Deep within the firestorm of Hilary Rosen’s comments on Ann Romney this past Wednesday night burns a frightening concept. Rosen, quite rightly, has been the subject of condemnation because she dismissed Mitt Romney’s wife as “never having worked a day in her life.” Mrs. Romney responded on Twitter that raising five boys certainly involved work. Rosen has been lambasted ever since by Republicans, conservatives, and even her allies in the president’s reelection campaign. However, the nugget of her argument continues to be pushed by the progressive left. Ann Romney has no right to comment on economic matters because she’s not qualified. That little poisonous condiment is the premise in Rosen’s contemptuous elitist sandwich.
On Anderson Cooper 360, Rosen said this:
“With respect to economic issues, I think actually that Mitt Romney is right, that ultimately, women care more about the economic well-being of their families and the like. But there's -- but he doesn't connect on that issue either.
What you have is Mitt Romney running around the country saying, "Well, you know, my wife tells me that what women really care about are economic issues. And when I listen to my wife, that's what I'm hearing."
Guess what? His wife has actually never worked a day in her life. She's never really dealt with the kinds of economic issues that a majority of the women in this country are facing in terms of how do we feed our kids, how do we send them to school, and how do we -- why we worry about their future.”

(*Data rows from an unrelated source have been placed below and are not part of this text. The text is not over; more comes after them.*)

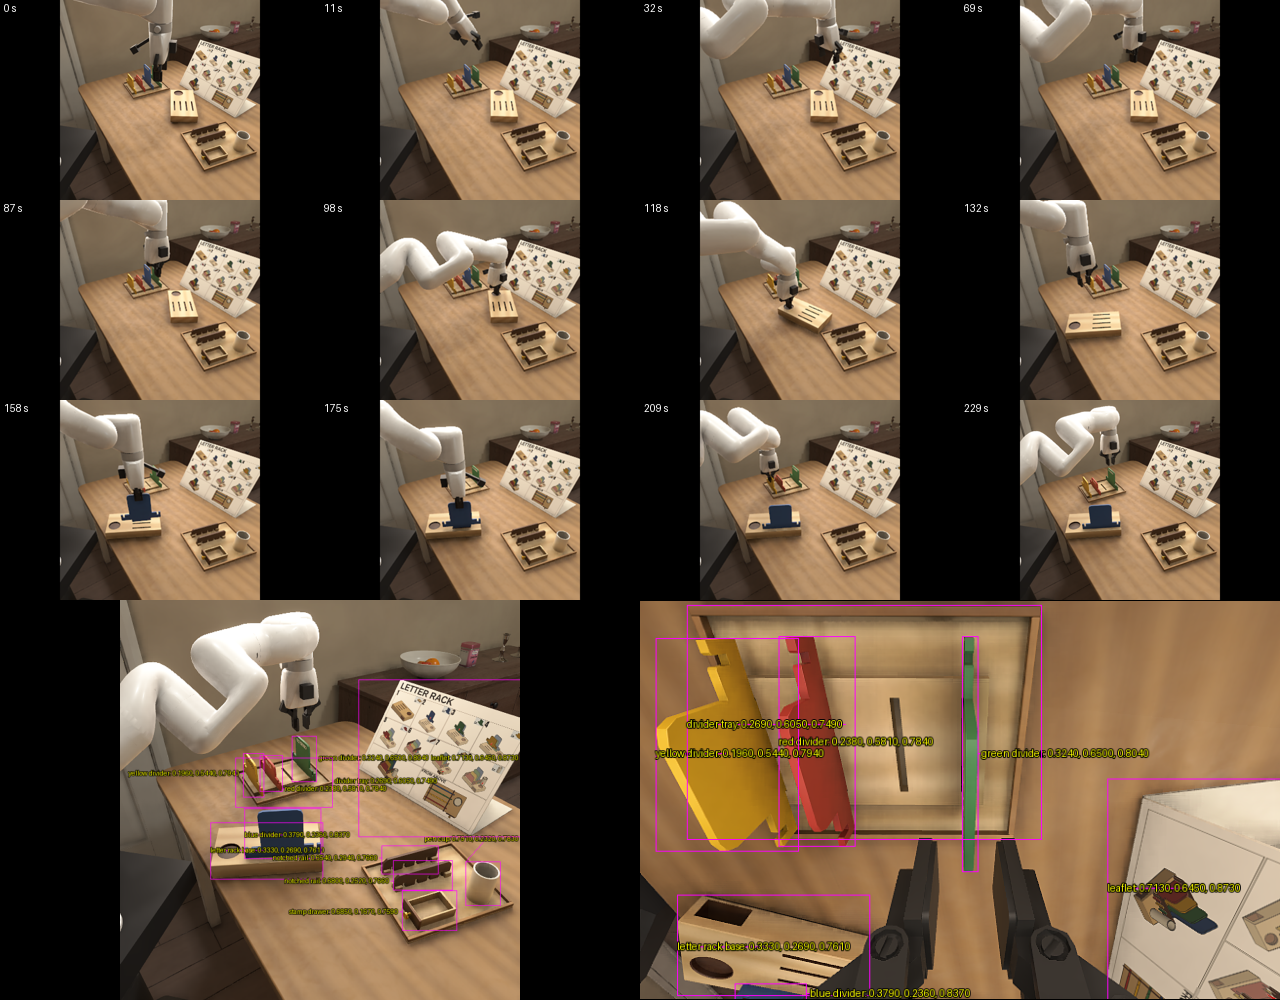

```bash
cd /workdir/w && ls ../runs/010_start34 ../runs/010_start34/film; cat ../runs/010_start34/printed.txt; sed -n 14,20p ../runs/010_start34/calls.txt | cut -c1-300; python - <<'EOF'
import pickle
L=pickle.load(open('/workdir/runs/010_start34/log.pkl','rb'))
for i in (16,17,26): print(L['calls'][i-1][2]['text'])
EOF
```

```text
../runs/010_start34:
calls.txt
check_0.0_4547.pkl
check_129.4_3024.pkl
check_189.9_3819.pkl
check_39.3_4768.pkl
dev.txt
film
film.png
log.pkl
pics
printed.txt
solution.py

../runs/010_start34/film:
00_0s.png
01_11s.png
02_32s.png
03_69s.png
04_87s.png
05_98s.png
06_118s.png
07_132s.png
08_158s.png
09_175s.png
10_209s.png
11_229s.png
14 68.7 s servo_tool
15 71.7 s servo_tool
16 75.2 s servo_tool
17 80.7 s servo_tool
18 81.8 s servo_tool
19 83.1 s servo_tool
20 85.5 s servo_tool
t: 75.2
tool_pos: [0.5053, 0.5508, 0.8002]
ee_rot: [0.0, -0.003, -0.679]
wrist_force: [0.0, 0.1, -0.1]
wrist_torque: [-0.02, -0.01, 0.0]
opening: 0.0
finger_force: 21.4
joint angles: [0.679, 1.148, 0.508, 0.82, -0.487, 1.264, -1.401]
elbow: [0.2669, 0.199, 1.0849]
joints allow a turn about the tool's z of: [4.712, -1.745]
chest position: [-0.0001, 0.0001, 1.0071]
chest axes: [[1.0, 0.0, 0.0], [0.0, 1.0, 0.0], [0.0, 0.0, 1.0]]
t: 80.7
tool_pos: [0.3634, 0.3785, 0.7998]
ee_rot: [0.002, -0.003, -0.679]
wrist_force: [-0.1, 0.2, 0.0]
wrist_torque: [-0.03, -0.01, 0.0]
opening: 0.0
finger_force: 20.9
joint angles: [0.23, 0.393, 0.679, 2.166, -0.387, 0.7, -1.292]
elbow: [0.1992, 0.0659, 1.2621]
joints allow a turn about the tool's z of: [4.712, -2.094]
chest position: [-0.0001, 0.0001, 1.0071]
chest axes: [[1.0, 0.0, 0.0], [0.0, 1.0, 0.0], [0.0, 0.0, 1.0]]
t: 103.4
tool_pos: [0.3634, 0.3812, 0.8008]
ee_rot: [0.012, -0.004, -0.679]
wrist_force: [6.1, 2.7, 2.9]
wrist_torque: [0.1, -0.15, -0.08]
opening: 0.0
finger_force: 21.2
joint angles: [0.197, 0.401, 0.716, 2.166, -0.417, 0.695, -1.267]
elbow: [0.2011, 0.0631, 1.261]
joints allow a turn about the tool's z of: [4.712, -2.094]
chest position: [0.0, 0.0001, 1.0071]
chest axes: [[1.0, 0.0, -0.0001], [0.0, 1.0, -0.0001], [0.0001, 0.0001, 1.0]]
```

Rosen was attempting to single out Ann Romney and cast her as the Mrs. Howell on America’s Gilligan’s Island. In fact, on several occasions, the left has used that analogy against Mitt. Because they are rich, they can’t possibly understand the hoi polloi and their issues. In fact, Ann Romney, in Hilary Rosen’s estimation, is particularly unable to ‘feel’ the pain of economic issues due to their wealth.
That’s not how it was received and not how it was read. Instead the issue became whether stay at home parents are able to understand economic issues. Ann Romney handily sidestepped the class warfare part of Rosen’s little tirade, and altered the terms of the debate. The college dropout schooled the highly paid public relations expert and frequent advisor to the Democratic president. But, Rosen, not remembering the first rule of holes, decided to “clarify” her remarks. This made it even worse, because she revealed her real premise in the insult.
That very night Rosen took to her old stomping grounds at the Huffington Post and penned a little “explanation” of her viewpoint. Within her defensive posturing was this idea:
“So it begs the question, is Ann Romney Mitt's touchstone for women who are struggling economically or not? Nothing in Ann Romney's history as we have heard it -- hardworking mom she may have been -- leads me to believe that Mitt has chosen the right expert to get feedback on this problem he professes to be so concerned about.”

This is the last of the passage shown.